Assim, o dever de reparar, cujo termo tem origem latina respondere, que significa tornar-se garantidor de algo, sofre mutações, de modo a conformar o Direito e a realidade social. No sistema jurídico brasileiro, o conceito, os fundamentos e pressupostos do dever de reparar são modificados a partir da Constituição da República Federativa do Brasil de 1988 - CR/88.

Inicialmente, no plano das codificações, ainda na leitura oitocentista, o dever de reparar estava atrelado ao conceito de ato ilícito, pressupondo então a responsabilidade civil de natureza jurídica subjetivista. Bem, outra não poderia ser a leitura. A doutrina individualista, construída a partir do conceito de homem natural, tomou-o como ser isolado, livre, igual e sujeito proprietário. Deste modo, a moralidade era que o dever de reparar só seria imputado na hipótese de conduta consciente, ilícita e causadora de danos patrimoniais. A culpa era elemento basilar do dever de reparar. A instituição do dever de reparar tinha por fim sancionar a conduta do ofensor. Esta era a ideia do Código Civil brasileiro de 1916 ao estabelecer a responsabilidade civil subjetiva como regra e a objetiva nos casos expressamente excepcionados em lei.

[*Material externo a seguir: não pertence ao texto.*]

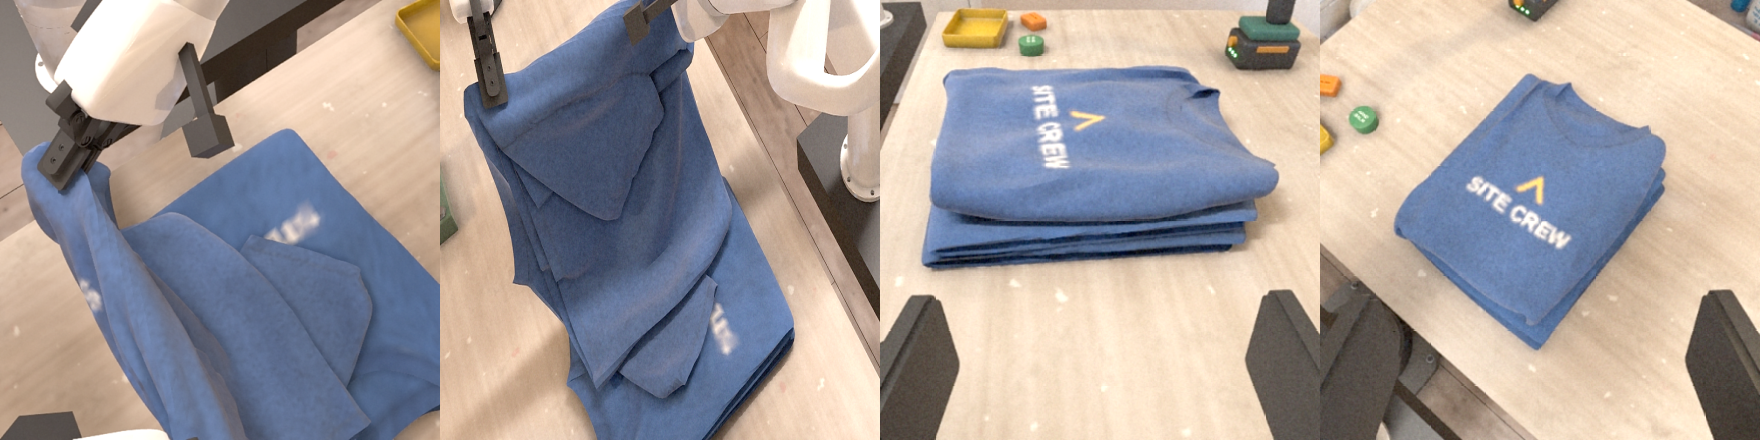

No entanto estes valores não se mantêm. Com a CR/88, novos valores são reconhecidos pelo Direito e, novamente, o Direito deve se conformar à realidade. A leitura individualista do Direito cede espaço à leitura socialista, em que o homem passa a não ser considerado abstrata e isoladamente, mas um ser socialmente integrado, objeto de tutela do Direito. Neste sentido, o constituinte elegeu como princípios fundamentais, ou melhor, como "a causa ideológica que serviria de fundamento a todo o ideário constitucional [...]"2, o valor da dignidade humana como fundamento do Estado Democrático de Direito (art. 1º, III, da CR/88), a busca por uma sociedade justa, igualitária e solidária (art. 3º, I, da CR/88).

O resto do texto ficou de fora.